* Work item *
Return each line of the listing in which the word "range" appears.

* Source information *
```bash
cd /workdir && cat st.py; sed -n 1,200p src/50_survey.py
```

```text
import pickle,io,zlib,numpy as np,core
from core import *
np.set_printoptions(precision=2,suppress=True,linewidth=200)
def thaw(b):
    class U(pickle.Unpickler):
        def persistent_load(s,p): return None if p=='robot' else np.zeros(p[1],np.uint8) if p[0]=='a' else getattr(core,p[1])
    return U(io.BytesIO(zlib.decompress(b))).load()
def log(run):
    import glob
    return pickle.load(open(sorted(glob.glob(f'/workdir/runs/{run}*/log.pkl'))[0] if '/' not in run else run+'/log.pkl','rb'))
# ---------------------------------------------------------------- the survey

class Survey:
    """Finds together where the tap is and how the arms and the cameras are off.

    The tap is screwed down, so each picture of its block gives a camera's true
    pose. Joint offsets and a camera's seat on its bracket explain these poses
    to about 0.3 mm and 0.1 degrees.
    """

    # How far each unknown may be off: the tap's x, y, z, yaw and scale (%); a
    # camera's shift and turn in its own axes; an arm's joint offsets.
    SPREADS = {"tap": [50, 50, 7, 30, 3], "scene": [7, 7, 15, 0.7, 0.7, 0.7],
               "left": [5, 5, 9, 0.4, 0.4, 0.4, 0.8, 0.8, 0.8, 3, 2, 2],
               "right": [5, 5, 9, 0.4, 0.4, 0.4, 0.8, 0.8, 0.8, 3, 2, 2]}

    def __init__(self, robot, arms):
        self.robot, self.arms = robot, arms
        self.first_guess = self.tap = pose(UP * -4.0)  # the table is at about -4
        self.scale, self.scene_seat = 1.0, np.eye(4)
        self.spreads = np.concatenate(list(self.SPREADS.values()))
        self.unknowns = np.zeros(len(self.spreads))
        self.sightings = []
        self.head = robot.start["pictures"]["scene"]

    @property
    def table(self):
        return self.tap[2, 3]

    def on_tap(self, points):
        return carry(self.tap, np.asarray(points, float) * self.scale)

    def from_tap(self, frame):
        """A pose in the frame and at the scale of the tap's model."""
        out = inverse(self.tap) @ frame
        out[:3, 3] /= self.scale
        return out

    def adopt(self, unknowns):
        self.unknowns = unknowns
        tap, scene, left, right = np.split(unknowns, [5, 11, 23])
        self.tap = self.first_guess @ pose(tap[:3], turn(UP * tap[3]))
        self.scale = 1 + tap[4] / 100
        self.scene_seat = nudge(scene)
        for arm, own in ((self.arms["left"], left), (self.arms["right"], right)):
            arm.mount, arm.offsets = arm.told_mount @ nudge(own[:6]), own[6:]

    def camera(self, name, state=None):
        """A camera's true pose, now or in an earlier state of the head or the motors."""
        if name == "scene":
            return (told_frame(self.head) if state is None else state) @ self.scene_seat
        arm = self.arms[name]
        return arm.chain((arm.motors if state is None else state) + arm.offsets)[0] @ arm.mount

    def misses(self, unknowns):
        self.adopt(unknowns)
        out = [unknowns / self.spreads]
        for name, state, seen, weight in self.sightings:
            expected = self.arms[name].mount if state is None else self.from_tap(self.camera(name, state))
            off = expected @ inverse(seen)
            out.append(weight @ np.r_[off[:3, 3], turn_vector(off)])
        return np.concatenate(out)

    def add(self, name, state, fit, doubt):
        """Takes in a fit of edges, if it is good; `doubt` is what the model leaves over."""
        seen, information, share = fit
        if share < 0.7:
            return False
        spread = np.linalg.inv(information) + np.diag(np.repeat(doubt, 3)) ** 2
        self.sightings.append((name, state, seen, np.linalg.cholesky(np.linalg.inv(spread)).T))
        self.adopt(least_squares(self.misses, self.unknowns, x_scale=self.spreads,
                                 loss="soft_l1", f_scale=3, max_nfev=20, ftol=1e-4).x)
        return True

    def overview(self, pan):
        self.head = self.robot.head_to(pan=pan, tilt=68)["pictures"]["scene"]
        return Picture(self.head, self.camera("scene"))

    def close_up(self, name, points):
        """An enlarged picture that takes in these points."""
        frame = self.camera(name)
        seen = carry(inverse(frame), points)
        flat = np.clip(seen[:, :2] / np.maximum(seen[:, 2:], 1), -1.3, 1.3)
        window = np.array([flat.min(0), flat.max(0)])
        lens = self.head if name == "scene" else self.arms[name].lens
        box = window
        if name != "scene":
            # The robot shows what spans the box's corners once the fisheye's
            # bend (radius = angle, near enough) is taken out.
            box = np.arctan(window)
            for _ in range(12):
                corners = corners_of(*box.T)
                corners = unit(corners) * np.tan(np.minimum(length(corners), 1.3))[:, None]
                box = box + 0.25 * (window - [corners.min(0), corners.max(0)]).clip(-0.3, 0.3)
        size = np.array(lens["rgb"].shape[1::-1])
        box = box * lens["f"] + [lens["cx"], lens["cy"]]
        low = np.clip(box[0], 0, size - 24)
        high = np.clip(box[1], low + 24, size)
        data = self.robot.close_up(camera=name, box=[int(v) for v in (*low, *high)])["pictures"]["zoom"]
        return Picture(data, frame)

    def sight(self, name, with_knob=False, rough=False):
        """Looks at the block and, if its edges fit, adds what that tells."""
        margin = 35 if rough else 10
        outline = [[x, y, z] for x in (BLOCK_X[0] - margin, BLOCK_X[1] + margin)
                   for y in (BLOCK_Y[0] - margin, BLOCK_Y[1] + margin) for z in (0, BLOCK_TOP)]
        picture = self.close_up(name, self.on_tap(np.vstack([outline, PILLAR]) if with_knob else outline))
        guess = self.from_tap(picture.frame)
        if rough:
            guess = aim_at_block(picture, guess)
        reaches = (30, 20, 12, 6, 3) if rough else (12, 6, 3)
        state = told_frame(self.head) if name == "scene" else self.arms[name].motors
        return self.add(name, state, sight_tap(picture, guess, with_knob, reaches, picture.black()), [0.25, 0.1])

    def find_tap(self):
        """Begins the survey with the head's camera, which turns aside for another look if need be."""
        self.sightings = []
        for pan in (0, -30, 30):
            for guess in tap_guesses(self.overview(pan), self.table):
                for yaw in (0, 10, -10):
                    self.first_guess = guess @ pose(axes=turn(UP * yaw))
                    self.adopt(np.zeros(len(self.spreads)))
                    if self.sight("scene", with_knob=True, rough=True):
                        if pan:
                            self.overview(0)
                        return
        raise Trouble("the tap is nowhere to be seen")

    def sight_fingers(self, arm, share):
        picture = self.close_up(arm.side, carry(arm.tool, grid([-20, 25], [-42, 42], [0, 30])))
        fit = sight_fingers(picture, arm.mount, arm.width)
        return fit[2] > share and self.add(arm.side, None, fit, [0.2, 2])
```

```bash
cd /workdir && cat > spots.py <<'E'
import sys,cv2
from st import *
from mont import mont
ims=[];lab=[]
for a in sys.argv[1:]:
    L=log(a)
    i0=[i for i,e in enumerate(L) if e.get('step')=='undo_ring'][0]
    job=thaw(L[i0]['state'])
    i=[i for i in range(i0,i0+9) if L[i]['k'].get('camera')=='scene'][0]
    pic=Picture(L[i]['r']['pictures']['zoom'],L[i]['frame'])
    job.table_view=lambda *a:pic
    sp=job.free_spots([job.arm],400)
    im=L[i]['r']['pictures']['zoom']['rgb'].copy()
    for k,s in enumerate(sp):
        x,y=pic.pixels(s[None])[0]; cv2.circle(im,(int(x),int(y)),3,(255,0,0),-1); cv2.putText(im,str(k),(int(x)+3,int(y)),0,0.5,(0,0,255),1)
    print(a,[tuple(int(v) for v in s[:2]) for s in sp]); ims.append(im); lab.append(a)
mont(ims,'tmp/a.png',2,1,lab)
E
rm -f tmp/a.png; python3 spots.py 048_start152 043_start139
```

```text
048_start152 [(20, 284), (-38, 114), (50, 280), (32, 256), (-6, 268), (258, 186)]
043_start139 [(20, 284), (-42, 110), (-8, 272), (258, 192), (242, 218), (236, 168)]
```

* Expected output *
            for _ in range(12):
    i=[i for i in range(i0,i0+9) if L[i]['k'].get('camera')=='scene'][0]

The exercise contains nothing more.